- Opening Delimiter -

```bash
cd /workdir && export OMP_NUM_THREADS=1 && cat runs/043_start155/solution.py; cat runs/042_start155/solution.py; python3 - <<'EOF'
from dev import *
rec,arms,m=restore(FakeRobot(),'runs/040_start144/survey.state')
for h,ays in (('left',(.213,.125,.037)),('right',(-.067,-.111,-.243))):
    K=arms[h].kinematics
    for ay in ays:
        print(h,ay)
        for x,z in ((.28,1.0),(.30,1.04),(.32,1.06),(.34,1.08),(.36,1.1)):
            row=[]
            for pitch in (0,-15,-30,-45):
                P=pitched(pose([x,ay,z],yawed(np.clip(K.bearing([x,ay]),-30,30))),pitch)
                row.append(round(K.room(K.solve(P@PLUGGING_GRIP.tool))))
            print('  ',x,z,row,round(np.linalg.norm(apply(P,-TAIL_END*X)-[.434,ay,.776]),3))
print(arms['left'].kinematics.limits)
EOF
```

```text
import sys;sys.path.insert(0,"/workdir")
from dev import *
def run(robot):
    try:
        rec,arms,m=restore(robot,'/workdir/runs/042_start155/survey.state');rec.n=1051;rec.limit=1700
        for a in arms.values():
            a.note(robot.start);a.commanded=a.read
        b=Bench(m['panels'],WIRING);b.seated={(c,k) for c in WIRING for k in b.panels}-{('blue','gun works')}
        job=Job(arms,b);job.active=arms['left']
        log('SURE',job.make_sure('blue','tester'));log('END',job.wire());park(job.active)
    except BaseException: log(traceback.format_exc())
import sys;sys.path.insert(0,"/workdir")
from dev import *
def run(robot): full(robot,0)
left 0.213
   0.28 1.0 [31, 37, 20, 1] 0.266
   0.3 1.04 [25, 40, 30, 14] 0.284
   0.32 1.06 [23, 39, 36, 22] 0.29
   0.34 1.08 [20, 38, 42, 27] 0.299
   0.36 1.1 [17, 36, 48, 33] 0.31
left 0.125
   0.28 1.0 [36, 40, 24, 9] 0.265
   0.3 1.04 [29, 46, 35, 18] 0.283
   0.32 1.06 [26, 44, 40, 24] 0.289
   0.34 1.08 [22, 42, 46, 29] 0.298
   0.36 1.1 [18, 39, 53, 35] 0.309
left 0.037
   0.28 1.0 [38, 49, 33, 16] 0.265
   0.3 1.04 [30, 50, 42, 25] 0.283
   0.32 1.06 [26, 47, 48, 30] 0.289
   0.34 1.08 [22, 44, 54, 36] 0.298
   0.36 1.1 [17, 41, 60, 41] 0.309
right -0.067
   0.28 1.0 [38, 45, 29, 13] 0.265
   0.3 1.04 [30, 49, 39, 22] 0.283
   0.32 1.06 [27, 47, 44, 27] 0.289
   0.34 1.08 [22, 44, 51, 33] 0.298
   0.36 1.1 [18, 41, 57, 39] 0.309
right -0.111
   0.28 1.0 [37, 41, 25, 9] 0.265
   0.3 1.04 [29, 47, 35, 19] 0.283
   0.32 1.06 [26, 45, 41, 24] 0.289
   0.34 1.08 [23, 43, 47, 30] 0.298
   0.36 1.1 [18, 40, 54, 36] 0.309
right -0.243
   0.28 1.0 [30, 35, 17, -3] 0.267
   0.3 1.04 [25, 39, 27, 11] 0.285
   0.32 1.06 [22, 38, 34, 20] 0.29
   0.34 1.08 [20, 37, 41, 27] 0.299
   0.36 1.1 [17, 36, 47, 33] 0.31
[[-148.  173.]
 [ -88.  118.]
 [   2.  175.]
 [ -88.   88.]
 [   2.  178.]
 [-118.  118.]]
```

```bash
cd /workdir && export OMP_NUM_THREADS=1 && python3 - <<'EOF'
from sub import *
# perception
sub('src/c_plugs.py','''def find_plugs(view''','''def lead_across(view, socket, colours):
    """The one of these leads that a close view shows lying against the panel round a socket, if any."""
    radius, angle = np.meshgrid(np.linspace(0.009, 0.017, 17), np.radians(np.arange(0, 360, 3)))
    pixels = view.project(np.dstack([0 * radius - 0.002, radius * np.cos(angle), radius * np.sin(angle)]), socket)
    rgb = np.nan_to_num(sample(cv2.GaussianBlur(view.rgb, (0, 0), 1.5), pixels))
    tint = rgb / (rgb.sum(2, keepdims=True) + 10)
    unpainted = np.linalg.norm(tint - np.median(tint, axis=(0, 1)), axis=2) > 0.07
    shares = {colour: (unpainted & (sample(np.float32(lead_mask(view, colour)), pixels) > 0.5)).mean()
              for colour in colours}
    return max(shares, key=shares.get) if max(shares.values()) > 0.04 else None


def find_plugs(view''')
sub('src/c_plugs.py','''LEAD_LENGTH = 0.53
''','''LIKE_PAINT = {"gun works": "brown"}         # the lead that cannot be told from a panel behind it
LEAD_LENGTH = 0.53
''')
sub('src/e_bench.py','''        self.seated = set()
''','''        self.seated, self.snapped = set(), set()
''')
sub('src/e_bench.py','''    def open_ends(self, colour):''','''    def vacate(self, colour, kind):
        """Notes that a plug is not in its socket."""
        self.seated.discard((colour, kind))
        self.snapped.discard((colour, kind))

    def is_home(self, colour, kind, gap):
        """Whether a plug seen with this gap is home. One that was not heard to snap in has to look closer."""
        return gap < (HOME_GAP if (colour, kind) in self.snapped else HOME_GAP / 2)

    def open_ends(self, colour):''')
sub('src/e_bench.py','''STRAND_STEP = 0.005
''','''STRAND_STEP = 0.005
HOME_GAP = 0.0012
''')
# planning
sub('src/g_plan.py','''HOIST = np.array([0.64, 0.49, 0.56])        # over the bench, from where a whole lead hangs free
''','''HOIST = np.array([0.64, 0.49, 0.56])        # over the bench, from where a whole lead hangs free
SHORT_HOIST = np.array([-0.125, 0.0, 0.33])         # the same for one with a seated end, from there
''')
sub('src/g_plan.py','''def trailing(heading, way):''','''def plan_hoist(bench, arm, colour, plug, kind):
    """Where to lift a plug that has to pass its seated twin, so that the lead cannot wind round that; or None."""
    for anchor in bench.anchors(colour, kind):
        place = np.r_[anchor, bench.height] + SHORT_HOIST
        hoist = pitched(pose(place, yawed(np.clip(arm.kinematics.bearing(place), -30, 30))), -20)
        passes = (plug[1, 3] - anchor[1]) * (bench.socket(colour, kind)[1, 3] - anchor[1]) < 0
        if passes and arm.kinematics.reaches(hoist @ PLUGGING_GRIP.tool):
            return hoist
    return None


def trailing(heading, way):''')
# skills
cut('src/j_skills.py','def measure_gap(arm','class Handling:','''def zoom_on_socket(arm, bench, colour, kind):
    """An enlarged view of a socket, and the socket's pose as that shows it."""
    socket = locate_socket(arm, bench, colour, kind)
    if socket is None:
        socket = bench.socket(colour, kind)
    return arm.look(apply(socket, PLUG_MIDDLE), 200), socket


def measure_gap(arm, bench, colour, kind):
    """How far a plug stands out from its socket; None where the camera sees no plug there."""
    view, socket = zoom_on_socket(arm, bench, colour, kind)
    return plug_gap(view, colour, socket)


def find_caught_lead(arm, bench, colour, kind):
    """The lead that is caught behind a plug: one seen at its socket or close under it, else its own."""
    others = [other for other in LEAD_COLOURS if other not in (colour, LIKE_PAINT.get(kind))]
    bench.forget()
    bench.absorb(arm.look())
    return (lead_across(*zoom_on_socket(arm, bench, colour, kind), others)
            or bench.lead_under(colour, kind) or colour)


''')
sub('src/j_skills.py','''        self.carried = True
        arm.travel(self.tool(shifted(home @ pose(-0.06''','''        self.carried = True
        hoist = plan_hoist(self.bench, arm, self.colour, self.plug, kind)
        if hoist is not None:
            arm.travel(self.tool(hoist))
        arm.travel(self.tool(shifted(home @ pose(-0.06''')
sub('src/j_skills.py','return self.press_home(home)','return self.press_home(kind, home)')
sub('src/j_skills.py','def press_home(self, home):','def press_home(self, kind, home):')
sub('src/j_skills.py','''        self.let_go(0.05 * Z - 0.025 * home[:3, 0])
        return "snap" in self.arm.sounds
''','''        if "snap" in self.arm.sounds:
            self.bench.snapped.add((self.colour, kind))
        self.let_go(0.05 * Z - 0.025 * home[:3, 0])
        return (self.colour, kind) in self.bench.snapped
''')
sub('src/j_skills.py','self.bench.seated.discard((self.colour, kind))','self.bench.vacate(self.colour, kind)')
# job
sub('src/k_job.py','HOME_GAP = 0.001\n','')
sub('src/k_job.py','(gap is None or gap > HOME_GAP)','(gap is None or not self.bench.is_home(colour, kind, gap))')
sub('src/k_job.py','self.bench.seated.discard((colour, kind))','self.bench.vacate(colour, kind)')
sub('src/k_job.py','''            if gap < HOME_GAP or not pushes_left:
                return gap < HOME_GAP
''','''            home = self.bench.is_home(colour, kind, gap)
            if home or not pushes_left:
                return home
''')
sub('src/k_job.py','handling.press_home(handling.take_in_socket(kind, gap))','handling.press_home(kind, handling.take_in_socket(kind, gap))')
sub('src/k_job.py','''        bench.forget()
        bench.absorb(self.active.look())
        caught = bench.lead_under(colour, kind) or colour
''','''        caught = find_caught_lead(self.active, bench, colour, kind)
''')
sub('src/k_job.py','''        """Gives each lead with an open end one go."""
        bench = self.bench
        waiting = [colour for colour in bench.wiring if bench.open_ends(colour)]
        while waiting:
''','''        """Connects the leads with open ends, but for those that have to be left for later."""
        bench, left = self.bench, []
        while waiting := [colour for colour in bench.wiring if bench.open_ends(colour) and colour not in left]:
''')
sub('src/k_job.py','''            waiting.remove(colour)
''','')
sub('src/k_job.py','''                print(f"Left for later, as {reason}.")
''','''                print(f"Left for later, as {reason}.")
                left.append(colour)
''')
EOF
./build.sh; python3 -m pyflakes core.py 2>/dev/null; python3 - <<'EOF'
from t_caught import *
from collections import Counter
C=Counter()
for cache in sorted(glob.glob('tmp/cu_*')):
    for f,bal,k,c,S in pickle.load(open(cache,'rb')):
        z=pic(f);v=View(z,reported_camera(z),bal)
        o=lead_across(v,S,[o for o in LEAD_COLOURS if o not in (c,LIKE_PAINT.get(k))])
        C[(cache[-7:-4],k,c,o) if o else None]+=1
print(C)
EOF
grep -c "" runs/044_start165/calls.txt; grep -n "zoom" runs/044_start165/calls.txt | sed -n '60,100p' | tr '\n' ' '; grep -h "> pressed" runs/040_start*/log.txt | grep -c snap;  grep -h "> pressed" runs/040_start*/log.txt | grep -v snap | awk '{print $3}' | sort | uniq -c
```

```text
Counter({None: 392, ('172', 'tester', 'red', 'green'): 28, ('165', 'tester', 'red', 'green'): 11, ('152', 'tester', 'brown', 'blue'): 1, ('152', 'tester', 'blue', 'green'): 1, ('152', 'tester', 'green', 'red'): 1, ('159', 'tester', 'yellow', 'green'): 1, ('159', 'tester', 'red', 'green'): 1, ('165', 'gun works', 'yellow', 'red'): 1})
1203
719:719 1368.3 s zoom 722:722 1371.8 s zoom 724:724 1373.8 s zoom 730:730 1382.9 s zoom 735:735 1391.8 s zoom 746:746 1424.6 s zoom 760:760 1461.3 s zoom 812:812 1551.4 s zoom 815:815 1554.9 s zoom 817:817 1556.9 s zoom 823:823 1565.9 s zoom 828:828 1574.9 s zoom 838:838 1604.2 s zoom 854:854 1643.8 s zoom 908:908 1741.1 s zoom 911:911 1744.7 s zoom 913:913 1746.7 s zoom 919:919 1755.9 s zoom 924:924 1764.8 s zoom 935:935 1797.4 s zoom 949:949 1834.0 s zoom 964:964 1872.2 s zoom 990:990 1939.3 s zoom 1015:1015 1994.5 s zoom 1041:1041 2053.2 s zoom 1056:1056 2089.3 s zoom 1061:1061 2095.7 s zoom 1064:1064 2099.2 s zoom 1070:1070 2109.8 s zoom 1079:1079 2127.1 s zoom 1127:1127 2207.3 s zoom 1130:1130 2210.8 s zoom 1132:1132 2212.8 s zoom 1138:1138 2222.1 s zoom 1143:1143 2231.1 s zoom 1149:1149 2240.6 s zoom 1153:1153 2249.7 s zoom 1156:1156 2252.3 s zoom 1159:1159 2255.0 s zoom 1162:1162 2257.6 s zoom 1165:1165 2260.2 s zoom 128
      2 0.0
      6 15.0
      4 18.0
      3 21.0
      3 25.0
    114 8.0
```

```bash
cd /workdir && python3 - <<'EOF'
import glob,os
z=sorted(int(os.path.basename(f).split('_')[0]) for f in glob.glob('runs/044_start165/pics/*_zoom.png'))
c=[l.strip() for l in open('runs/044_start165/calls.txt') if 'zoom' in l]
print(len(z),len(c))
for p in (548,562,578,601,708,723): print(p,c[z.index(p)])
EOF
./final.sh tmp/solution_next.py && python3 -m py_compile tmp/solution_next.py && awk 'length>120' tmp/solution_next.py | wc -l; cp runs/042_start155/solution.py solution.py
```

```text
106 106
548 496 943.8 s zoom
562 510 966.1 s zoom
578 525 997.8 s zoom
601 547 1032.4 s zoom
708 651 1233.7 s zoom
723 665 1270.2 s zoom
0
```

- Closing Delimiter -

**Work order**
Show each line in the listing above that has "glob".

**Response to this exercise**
for cache in sorted(glob.glob('tmp/cu_*')):
import glob,os
z=sorted(int(os.path.basename(f).split('_')[0]) for f in glob.glob('runs/044_start165/pics/*_zoom.png'))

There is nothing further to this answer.